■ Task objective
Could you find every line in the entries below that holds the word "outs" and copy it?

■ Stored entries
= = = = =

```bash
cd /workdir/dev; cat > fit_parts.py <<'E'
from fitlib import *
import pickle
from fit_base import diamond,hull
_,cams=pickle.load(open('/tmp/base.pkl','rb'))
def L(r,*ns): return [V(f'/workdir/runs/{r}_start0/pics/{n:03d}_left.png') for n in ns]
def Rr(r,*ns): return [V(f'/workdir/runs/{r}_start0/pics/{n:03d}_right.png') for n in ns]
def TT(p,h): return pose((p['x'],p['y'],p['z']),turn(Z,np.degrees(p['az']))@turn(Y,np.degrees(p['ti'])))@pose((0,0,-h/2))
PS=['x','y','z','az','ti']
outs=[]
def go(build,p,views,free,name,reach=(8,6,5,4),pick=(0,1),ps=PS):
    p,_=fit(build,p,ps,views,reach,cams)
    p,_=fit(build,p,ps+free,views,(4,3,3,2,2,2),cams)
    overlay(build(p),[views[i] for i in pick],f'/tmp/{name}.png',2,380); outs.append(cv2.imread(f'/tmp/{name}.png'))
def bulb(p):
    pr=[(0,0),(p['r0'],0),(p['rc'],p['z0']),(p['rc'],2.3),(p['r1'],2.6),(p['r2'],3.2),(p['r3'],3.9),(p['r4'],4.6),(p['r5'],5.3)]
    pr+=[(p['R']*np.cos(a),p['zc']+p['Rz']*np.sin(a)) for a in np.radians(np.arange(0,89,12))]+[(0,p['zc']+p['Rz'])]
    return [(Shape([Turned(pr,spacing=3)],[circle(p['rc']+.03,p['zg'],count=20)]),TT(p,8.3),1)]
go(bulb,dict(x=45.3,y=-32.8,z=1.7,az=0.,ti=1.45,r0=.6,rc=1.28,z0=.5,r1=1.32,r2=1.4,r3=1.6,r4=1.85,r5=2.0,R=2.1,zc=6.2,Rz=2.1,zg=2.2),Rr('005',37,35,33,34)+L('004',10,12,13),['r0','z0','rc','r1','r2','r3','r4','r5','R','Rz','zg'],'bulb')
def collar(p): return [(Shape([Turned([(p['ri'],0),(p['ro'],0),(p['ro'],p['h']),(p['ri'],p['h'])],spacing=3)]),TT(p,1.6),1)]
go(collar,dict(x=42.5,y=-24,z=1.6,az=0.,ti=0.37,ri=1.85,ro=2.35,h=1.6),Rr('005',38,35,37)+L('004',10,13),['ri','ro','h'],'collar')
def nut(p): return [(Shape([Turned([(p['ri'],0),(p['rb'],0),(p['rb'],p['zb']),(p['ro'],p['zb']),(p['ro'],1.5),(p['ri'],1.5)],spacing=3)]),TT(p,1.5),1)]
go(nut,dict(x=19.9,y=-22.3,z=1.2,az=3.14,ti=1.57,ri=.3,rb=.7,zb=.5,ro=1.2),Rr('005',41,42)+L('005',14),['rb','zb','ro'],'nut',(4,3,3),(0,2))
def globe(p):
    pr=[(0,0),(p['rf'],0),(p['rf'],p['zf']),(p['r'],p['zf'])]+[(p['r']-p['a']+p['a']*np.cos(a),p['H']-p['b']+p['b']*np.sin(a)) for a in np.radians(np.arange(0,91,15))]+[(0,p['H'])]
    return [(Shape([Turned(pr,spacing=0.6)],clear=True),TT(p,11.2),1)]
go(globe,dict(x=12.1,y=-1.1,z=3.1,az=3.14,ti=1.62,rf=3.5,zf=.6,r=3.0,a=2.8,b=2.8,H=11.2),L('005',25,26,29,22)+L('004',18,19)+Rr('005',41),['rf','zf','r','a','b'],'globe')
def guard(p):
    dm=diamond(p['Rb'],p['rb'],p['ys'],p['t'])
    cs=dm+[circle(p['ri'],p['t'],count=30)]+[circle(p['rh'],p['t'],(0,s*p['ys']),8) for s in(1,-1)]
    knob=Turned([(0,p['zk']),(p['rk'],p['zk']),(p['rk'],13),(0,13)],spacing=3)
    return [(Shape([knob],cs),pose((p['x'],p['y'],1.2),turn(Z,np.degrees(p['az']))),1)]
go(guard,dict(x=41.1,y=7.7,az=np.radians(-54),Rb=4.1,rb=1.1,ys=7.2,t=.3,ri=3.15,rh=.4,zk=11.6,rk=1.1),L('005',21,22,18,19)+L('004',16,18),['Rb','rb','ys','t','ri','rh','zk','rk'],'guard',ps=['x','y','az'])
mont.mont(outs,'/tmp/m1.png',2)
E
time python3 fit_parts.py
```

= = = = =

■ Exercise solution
outs=[]
    overlay(build(p),[views[i] for i in pick],f'/tmp/{name}.png',2,380); outs.append(cv2.imread(f'/tmp/{name}.png'))
mont.mont(outs,'/tmp/m1.png',2)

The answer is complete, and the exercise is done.